In terms of transactions type, LP-led volumes went back to pre-COVID times, surpassing GP-led volumes (estimated to be c. USD 55bn, i.e., 54% of total transacted volume). Finally, the difficult fundraising environment overall also impacted secondaries, with most of the players still in the market at the time of writing this article. This inevitably slowed down deployment pace in 2022 (arguably building dry powder for 2023).

What to expect in 2023…

We predict continued opportunities on the LP-led side as some investors in the asset class may still be in need to offload some of their positions in 2023. They could not do so in 2022, possibly due to unmet pricing expectations. 

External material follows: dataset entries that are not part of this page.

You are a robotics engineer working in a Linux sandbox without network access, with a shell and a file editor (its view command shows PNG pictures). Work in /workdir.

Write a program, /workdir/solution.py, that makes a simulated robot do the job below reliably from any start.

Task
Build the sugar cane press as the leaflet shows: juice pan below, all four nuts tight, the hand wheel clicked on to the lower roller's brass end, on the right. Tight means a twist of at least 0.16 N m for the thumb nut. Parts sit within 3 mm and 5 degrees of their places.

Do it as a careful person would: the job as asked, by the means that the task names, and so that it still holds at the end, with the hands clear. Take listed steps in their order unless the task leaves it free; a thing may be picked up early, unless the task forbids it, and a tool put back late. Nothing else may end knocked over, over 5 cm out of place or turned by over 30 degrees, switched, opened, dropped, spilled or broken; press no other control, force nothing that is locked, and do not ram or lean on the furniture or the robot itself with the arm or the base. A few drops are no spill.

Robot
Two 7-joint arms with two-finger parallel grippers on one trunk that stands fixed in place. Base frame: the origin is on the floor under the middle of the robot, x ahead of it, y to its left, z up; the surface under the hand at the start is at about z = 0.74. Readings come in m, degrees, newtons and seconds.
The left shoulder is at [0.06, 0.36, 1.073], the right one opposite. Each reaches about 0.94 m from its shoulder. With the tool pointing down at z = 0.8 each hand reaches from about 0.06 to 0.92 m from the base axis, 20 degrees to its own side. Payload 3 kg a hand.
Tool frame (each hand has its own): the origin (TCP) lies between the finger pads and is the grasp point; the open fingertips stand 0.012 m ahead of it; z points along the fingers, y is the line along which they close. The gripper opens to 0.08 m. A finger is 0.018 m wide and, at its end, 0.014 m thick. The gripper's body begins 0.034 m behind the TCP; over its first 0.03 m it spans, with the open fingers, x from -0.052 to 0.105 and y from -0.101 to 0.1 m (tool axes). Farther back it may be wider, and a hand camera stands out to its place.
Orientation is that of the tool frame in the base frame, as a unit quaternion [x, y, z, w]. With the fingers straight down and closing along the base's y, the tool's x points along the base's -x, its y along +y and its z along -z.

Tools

Abundant supply of GP-leds expected, in particular on single asset deals, fueled by delayed natural exits at the underlying funds level. The latter results in slower distributions, and likely negative cash flow for LPs, as capital calls outpace distributions. Multi-asset GP-leds will probably be also in high-demand, as secondaries funds are deemed to seek diversification.

Volumes are estimated to surpass 2022, reaching USD 140-150bn if no other major macroeconomic or geopolitical event impacts the market in 2023. One of the factors possibly contributing to it, if private market valuations decline, is a reduced pricing gap (bid-ask); which is still perceived as significant.

As the old saying goes: “a river whose waters are rough rewards the fisherman” … Setting aside all the uncertainty, a favorable upcoming market momentum lies ahead for secondaries. As previous crises have shown, secondaries are usually well placed to perform strongly in or during post-crisis environments. 


Copyright: D.R.

[1] Evercore, Jefferies, PJT ParkHill, Campbell Lutyens and Setter Capital.
[2] Net Asset Value.
[3] Buyout, Growth, Venture and Real Estate.
[4] From 1st of January 2022 to 31st of December 2022. Evercore: 2022 Capital Markets Overview – Equity and Debt Capital Markets.
[5] Fed Funds rate as of February 1st, 2023, lower bound: 4.5%, upper bound 4.75%.
[6] European Central Bank deposit facility as of February 8th, 2023.
[7] Bank of England base rate as of February 2nd, 2023.
[8] That is, the over-allocation to private assets due to a drop in public equities and bonds.